Игумен постанывал на лавке. В углу, у икон, в лампадке чадил фитилёк.
— Поправь огонь божий, — с трудом сказал игумен, — сил нет подняться.
Иеродиакон прошёл через келию, жёлтым ногтем отсунул фитиль от края лампадки. Огонёк вытянулся ровным язычком.
— Славно, — сказал игумен, — славно. — Взглянул на иеродиакона. — Думаю, лошадку бы мне надо. По монастырским заботам сюда или туда проехать… Послужить богу…
— Так, — начал было иеродиакон, — не пойму… Лошадка-то есть, и коляску, слава богу, недавно новую прикупили.
Но игумен со вздохом прервал его:
— Да что это за лошадь? К тому же засекается на все четыре ноги, копыта давно полопались. Зубов, почитай, половины нет. — Выпрямился на лавке и голосом окреп. — А коляска? Перед прихожанами стыдно… Как сяду в неё, так тут же меня страх возьмёт. Вот-вот, жду, вывалит на дорогу. Каково? — Поднял палец кверху.
Иеродиакон поглядел внимательно на игуменов палец, но и сейчас, несмотря на всю свою бойкость в мыслях, не понял, к чему разговор.
— Как зубов нет? — возразил. — Копыта полопались? Пятый год ей всего-то…
Тогда игумен сказал:
— У нас лошадки-то какие возрастают на нивах тучных? Красавицы… Бога для съезди, брат, не сочти за труд. Отбери тройку… — И опять заохал.

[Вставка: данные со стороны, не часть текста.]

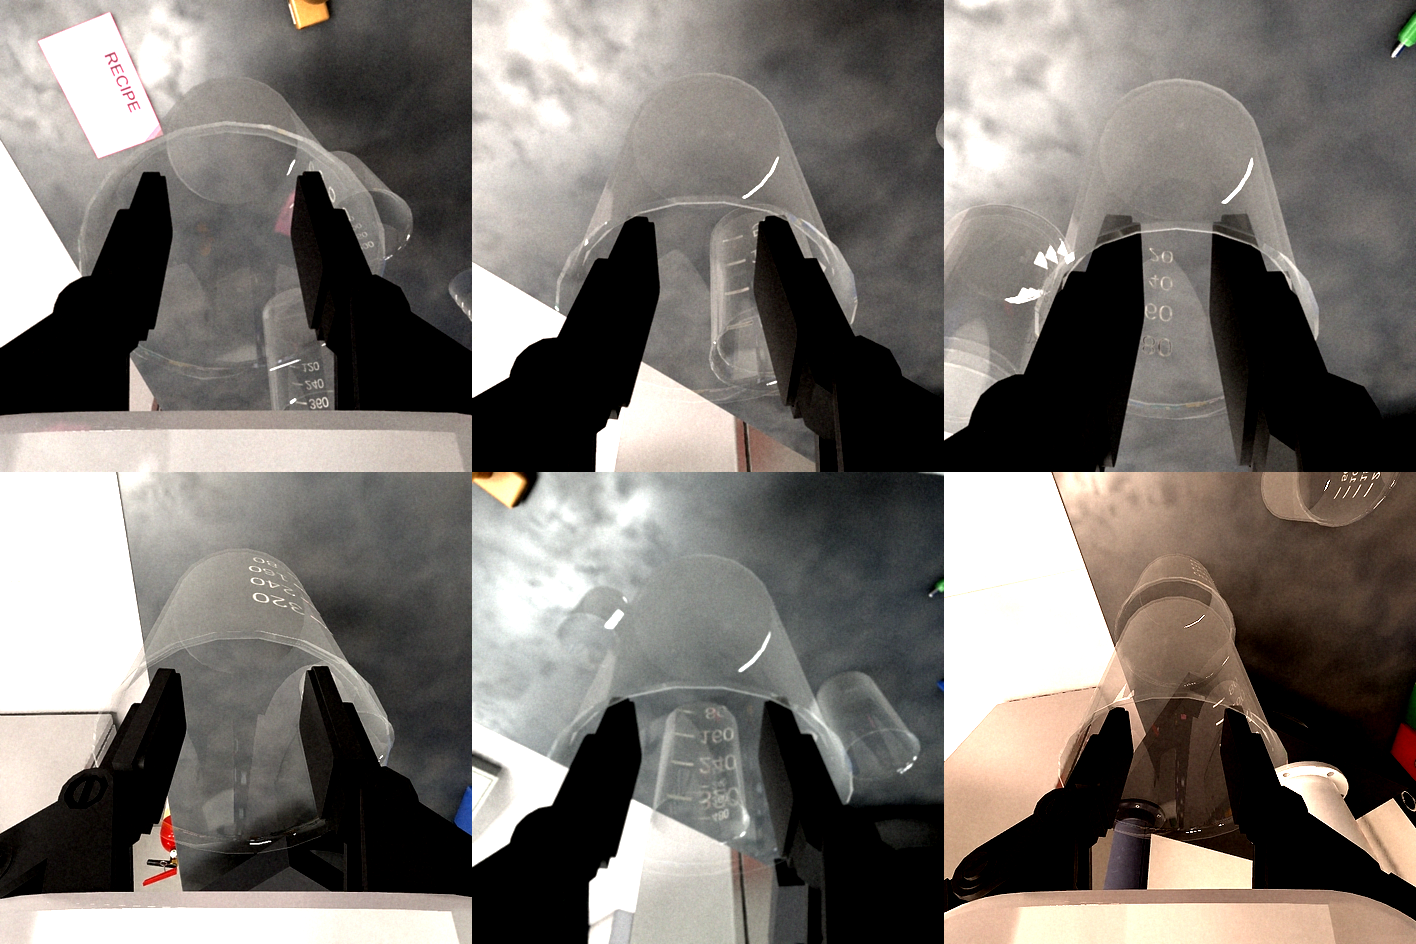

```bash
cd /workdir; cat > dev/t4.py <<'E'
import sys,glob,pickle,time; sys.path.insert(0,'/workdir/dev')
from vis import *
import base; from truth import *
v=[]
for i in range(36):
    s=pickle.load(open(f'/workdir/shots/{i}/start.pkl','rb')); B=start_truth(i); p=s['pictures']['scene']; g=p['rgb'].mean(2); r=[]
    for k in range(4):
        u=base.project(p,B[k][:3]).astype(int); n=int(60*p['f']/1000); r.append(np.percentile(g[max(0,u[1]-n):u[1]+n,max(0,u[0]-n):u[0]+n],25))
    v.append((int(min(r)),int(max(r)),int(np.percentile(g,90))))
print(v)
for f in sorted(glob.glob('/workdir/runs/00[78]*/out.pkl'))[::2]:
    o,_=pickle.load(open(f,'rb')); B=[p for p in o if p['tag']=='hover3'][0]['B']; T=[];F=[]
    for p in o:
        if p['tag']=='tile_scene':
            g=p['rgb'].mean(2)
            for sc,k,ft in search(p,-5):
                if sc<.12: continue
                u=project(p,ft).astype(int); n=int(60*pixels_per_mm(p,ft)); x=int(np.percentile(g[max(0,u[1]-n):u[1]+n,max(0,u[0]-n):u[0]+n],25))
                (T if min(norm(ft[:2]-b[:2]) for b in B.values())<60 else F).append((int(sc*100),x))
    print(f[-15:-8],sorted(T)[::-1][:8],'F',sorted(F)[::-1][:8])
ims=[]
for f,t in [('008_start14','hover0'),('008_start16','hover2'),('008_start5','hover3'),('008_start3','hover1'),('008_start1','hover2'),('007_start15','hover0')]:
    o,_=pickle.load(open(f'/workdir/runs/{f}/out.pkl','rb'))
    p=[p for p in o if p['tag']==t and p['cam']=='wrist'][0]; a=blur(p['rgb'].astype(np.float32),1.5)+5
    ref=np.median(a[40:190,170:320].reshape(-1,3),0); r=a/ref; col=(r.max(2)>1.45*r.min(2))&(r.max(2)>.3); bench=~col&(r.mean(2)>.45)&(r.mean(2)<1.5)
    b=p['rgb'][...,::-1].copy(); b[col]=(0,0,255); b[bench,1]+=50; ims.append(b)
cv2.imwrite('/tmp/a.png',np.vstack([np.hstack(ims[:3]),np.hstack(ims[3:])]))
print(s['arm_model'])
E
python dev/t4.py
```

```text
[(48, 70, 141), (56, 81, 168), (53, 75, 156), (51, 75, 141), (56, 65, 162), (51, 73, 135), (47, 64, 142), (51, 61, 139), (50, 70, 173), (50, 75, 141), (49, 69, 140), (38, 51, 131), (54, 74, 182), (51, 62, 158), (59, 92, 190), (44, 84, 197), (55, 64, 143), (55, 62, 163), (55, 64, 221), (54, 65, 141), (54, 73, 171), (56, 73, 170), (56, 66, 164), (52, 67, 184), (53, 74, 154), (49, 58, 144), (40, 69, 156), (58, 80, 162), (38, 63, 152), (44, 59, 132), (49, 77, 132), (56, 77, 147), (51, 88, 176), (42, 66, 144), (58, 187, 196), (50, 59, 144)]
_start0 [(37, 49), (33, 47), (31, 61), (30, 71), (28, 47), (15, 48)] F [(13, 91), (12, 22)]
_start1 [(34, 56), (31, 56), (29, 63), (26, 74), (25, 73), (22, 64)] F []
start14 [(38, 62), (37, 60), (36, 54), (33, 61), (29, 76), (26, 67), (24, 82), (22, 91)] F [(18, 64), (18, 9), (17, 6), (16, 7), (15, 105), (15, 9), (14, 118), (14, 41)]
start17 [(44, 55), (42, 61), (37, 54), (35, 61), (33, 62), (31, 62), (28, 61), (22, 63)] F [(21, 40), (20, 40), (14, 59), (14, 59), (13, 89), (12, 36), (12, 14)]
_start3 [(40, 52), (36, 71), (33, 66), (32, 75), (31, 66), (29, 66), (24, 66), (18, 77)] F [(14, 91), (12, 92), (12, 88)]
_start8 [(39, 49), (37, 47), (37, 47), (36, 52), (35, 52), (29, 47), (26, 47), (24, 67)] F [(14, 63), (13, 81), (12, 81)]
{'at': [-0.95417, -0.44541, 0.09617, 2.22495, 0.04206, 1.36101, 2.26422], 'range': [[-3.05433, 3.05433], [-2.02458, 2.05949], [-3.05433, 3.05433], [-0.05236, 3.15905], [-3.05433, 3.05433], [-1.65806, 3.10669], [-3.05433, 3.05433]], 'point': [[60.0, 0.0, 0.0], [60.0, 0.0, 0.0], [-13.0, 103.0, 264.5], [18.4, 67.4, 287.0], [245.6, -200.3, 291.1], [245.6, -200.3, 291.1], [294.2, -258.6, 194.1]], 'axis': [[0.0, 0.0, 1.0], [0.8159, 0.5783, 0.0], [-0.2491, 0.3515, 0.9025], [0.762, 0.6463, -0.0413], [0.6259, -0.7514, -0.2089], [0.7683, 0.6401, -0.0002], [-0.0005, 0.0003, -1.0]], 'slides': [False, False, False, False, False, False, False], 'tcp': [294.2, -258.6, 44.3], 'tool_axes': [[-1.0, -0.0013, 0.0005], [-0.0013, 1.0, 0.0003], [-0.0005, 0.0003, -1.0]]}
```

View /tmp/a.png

Тут только иеродиакон уразумел, чего захотелось отцу настоятелю. Больше того, вспомнил, как стояли они у монастыря, как подлетел на тройке воевода и как, глядя на воеводиных коней, забеспокоился игумен, заблестел глазами.
— Угу, — кашлянул иеродиакон.
— Вот-вот, — уже с определённостью сказал игумен, — съезди, отбери и вели пригнать. Чего уж там… — Застонал, взявшись за поясницу, как ежели бы и вовсе умирать собрался.
На другой день иеродиакон Дмитрий поехал к табунщикам на монастырские выпасы. Старший над табунщиками, беспрестанно кланяясь и забегая вперёд, дабы указать дорогу, повёл его к табунам. Шли дубравой, и иеродиакон, привыкший больше к кислым запахам бумаги да орешковых чернил, крутил сухоньким носом, вдыхал вольный дух свежей листвы, оглядывал крепко взявшуюся поросль сныти, пышно расцветшую жёлто-синими метёлками. Пропасть была этого цветка в дубраве. Но миновали дубраву и вышли в поле. В разнотравье. Тут уж иеродиакон и руками развёл. Травы, расцвеченные и синим, и красным, и золотым цветом, поднимались по пояс.
— Благодать-то! — выдохнул иеродиакон. — Вот господь сподобил… Ай-яй-яй!
Наклонился, сломил веточку бледно-розового цветка, горящего под солнцем ярче свечи.
— Это цвет не простой, — угодливо сказал табунщик, — мы им лошадок лечим. Скажем, язва нору в теле у лошади выест, вот тогда им и пользуем, и оттого цвет этот норышником зовём. А так, по простоте, кличут его золототысячником. Он и людям вельми полезен.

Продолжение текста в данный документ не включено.